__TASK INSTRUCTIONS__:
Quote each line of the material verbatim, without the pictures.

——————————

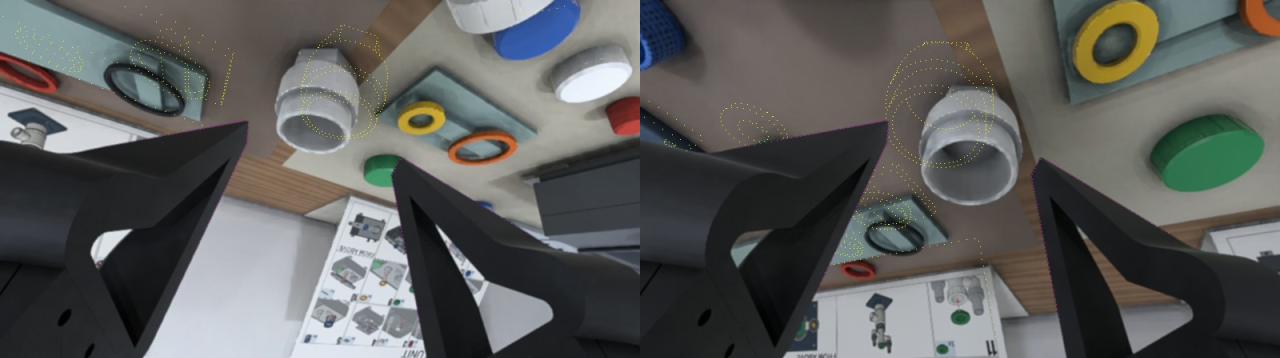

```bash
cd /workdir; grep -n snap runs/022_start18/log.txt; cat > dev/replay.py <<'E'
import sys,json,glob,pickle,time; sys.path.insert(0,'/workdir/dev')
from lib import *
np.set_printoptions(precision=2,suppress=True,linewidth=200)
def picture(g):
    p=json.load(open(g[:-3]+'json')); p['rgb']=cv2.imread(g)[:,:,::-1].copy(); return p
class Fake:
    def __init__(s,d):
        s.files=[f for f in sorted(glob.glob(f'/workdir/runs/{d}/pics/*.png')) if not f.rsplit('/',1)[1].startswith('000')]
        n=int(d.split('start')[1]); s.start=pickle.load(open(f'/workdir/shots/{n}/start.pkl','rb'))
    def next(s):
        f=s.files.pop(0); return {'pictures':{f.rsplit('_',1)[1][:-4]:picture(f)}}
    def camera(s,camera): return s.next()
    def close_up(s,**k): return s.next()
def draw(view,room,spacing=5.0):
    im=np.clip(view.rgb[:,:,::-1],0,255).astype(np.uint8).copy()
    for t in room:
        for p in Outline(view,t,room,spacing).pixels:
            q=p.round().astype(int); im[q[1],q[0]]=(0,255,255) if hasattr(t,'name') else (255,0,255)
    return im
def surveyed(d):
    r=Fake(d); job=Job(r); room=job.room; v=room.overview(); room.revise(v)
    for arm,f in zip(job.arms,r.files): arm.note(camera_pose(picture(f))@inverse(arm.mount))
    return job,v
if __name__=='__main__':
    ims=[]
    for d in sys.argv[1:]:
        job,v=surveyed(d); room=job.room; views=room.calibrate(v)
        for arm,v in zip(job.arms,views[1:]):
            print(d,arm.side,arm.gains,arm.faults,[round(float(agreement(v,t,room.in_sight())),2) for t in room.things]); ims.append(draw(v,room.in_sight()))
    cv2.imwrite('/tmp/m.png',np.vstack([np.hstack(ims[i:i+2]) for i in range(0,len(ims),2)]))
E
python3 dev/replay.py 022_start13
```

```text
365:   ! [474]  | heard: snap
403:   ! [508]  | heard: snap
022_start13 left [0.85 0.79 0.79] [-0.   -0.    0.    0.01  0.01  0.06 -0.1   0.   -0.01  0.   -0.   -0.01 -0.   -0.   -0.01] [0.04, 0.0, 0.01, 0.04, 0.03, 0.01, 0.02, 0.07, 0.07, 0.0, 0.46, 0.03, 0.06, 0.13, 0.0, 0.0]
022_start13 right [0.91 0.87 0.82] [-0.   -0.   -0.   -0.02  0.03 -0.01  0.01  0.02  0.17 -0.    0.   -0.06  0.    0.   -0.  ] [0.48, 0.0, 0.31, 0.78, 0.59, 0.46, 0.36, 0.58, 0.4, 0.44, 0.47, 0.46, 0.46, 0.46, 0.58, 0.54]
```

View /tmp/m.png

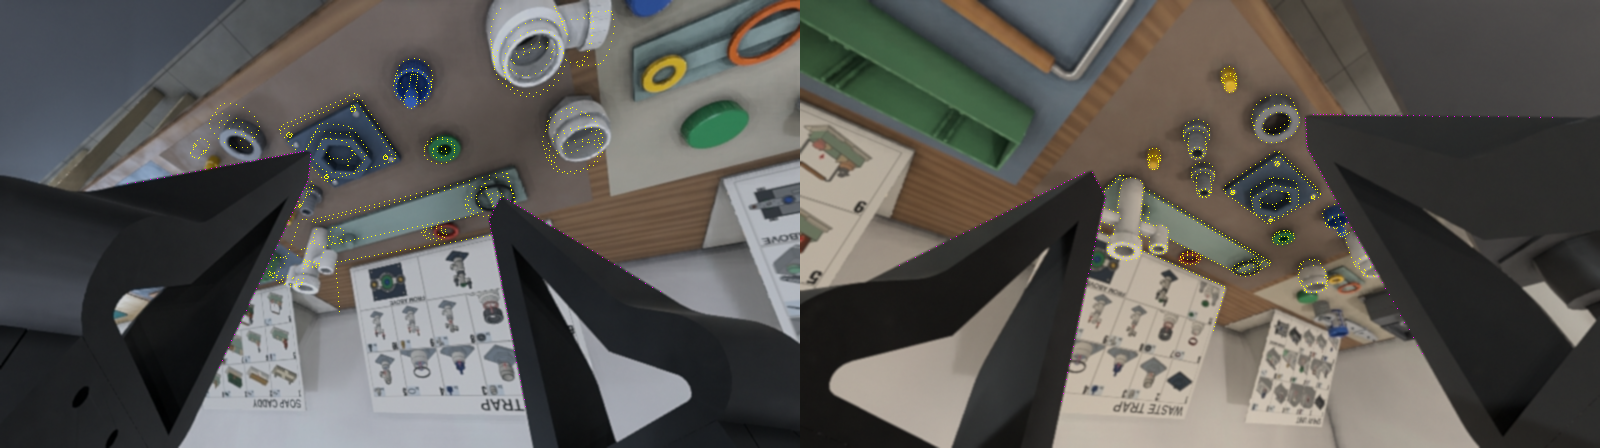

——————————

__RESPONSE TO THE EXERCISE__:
```bash
cd /workdir; grep -n snap runs/022_start18/log.txt; cat > dev/replay.py <<'E'
import sys,json,glob,pickle,time; sys.path.insert(0,'/workdir/dev')
from lib import *
np.set_printoptions(precision=2,suppress=True,linewidth=200)
def picture(g):
    p=json.load(open(g[:-3]+'json')); p['rgb']=cv2.imread(g)[:,:,::-1].copy(); return p
class Fake:
    def __init__(s,d):
        s.files=[f for f in sorted(glob.glob(f'/workdir/runs/{d}/pics/*.png')) if not f.rsplit('/',1)[1].startswith('000')]
        n=int(d.split('start')[1]); s.start=pickle.load(open(f'/workdir/shots/{n}/start.pkl','rb'))
    def next(s):
        f=s.files.pop(0); return {'pictures':{f.rsplit('_',1)[1][:-4]:picture(f)}}
    def camera(s,camera): return s.next()
    def close_up(s,**k): return s.next()
def draw(view,room,spacing=5.0):
    im=np.clip(view.rgb[:,:,::-1],0,255).astype(np.uint8).copy()
    for t in room:
        for p in Outline(view,t,room,spacing).pixels:
            q=p.round().astype(int); im[q[1],q[0]]=(0,255,255) if hasattr(t,'name') else (255,0,255)
    return im
def surveyed(d):
    r=Fake(d); job=Job(r); room=job.room; v=room.overview(); room.revise(v)
    for arm,f in zip(job.arms,r.files): arm.note(camera_pose(picture(f))@inverse(arm.mount))
    return job,v
if __name__=='__main__':
    ims=[]
    for d in sys.argv[1:]:
        job,v=surveyed(d); room=job.room; views=room.calibrate(v)
        for arm,v in zip(job.arms,views[1:]):
            print(d,arm.side,arm.gains,arm.faults,[round(float(agreement(v,t,room.in_sight())),2) for t in room.things]); ims.append(draw(v,room.in_sight()))
    cv2.imwrite('/tmp/m.png',np.vstack([np.hstack(ims[i:i+2]) for i in range(0,len(ims),2)]))
E
python3 dev/replay.py 022_start13
```

```text
365:   ! [474]  | heard: snap
403:   ! [508]  | heard: snap
022_start13 left [0.85 0.79 0.79] [-0.   -0.    0.    0.01  0.01  0.06 -0.1   0.   -0.01  0.   -0.   -0.01 -0.   -0.   -0.01] [0.04, 0.0, 0.01, 0.04, 0.03, 0.01, 0.02, 0.07, 0.07, 0.0, 0.46, 0.03, 0.06, 0.13, 0.0, 0.0]
022_start13 right [0.91 0.87 0.82] [-0.   -0.   -0.   -0.02  0.03 -0.01  0.01  0.02  0.17 -0.    0.   -0.06  0.    0.   -0.  ] [0.48, 0.0, 0.31, 0.78, 0.59, 0.46, 0.36, 0.58, 0.4, 0.44, 0.47, 0.46, 0.46, 0.46, 0.58, 0.54]
```

View /tmp/m.png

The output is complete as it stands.